Rivière s'enfonce dans son fauteuil et passe la main dans ses cheveux gris.

«C'est le plus courageux de mes hommes. Ce qu'il a réussi ce soir-là est très beau, mais je le sauve de la peur…»

Puis, comme une tentation de faiblesse lui revenait:

«Pour se faire aimer, il suffit de plaindre. Je ne plains guère ou je le cache. J'aimerais bien pourtant m'entourer de l'amitié et de la douceur humaines. Un médecin, dans son métier, les rencontre. Mais ce sont les événements que je sers. Il faut que je forge les hommes pour qu'ils les servent. Comme je la sens bien cette loi obscure, le soir, dans mon bureau, devant les feuilles de route. Si je me laisse aller, si je laisse les événements bien réglés suivre leur cours, alors, mystérieux, naissent les incidents. Comme si ma volonté seule empêchait l'avion de se rompre en vol, ou la tempête de retarder le courrier en marche. Je suis surpris, parfois, de mon pouvoir.»

Il réfléchit encore:

«C'est peut-être clair.

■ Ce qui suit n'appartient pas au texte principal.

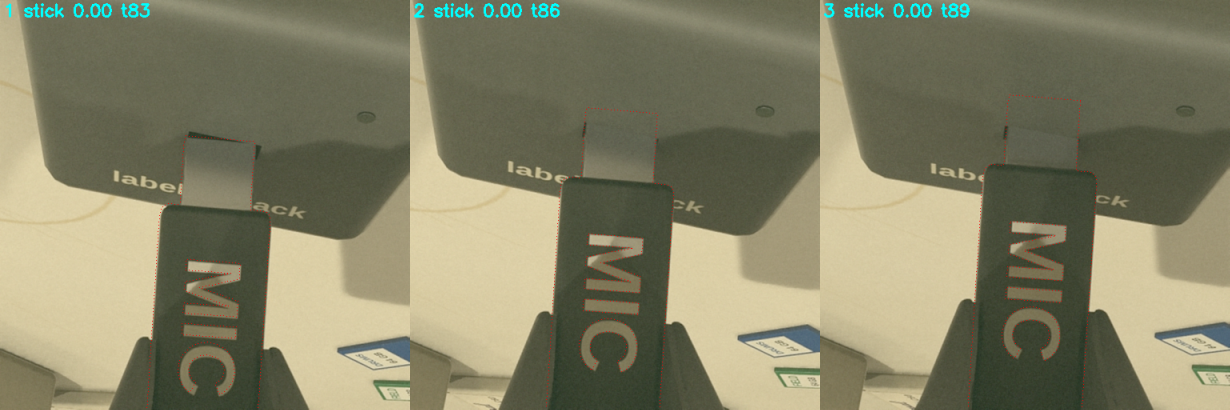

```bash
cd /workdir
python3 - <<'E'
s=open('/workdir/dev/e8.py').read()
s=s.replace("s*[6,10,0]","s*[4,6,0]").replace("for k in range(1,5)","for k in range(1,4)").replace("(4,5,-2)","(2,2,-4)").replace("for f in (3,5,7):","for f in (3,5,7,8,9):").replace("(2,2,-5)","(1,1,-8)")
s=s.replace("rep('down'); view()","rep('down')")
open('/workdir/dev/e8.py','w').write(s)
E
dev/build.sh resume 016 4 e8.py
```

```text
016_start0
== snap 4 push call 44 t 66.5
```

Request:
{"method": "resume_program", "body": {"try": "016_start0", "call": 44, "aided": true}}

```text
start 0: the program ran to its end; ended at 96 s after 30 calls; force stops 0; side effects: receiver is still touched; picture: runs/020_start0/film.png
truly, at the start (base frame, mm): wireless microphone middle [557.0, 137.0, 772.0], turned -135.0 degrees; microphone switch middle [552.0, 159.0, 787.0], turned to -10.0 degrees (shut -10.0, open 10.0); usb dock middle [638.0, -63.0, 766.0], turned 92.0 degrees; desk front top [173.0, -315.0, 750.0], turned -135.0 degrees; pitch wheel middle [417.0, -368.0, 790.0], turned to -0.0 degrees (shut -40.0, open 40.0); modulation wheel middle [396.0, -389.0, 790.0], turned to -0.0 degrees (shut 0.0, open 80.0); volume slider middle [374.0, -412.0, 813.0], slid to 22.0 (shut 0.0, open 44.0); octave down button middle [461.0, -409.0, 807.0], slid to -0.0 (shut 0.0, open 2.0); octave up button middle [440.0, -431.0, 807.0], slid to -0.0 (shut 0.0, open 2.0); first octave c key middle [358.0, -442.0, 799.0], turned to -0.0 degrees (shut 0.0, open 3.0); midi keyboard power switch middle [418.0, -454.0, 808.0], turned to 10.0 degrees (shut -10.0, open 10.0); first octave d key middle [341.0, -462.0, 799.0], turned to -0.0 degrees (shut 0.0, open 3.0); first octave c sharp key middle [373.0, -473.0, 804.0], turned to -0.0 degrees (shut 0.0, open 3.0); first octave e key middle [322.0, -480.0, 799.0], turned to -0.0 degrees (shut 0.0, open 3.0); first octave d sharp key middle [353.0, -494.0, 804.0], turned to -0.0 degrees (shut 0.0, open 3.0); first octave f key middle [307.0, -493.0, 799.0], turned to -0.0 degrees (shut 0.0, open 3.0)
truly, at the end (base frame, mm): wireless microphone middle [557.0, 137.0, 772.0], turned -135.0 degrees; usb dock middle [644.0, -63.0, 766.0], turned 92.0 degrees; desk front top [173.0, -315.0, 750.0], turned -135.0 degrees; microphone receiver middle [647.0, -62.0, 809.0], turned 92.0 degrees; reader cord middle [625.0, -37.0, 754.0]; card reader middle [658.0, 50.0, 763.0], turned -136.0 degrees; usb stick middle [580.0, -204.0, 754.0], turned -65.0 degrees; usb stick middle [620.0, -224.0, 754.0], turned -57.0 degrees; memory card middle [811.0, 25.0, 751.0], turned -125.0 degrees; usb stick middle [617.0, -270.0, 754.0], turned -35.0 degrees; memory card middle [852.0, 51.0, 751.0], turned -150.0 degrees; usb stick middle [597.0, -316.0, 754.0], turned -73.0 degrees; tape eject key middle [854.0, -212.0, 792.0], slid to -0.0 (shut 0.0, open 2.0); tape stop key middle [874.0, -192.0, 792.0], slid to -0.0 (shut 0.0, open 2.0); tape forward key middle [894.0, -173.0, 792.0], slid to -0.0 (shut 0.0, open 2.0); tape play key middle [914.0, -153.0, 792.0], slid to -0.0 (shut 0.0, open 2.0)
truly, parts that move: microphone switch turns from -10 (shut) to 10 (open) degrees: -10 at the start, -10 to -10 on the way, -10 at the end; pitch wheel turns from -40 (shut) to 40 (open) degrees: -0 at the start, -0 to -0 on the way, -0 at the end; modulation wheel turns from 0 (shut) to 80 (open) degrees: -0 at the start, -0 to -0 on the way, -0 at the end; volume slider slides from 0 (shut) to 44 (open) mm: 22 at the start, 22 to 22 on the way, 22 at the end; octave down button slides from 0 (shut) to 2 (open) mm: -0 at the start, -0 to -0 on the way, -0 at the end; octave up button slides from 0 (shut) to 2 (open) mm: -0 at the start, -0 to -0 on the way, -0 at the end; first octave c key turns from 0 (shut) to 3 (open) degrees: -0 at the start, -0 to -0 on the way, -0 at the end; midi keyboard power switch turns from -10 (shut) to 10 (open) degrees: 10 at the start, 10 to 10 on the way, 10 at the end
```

Ainsi la lutte perpétuelle du jardinier sur sa pelouse. Le poids de sa simple main repousse dans la terre, qui la prépare éternellement, la forêt primitive.»

Il pense au pilote:

«Je le sauve de la peur. Ce n'est pas lui que j'attaquais, c'est, à travers lui, cette résistance qui paralyse les hommes devant l'inconnu. Si je l'écoute, si je le plains, si je prends au sérieux son aventure, il croira revenir d'un pays de mystère, et c'est du mystère seul que l'on a peur. Il faut que des hommes soient descendus dans ce puits sombre, et en remontent, et disent qu'ils n'ont rien rencontré. Il faut que cet homme descende au coeur le plus intime de la nuit, dans son épaisseur, et sans même cette petite lampe de mineur, qui n'éclaire que les mains ou l'aile, mais écarte d'une largeur d'épaules l'inconnu.»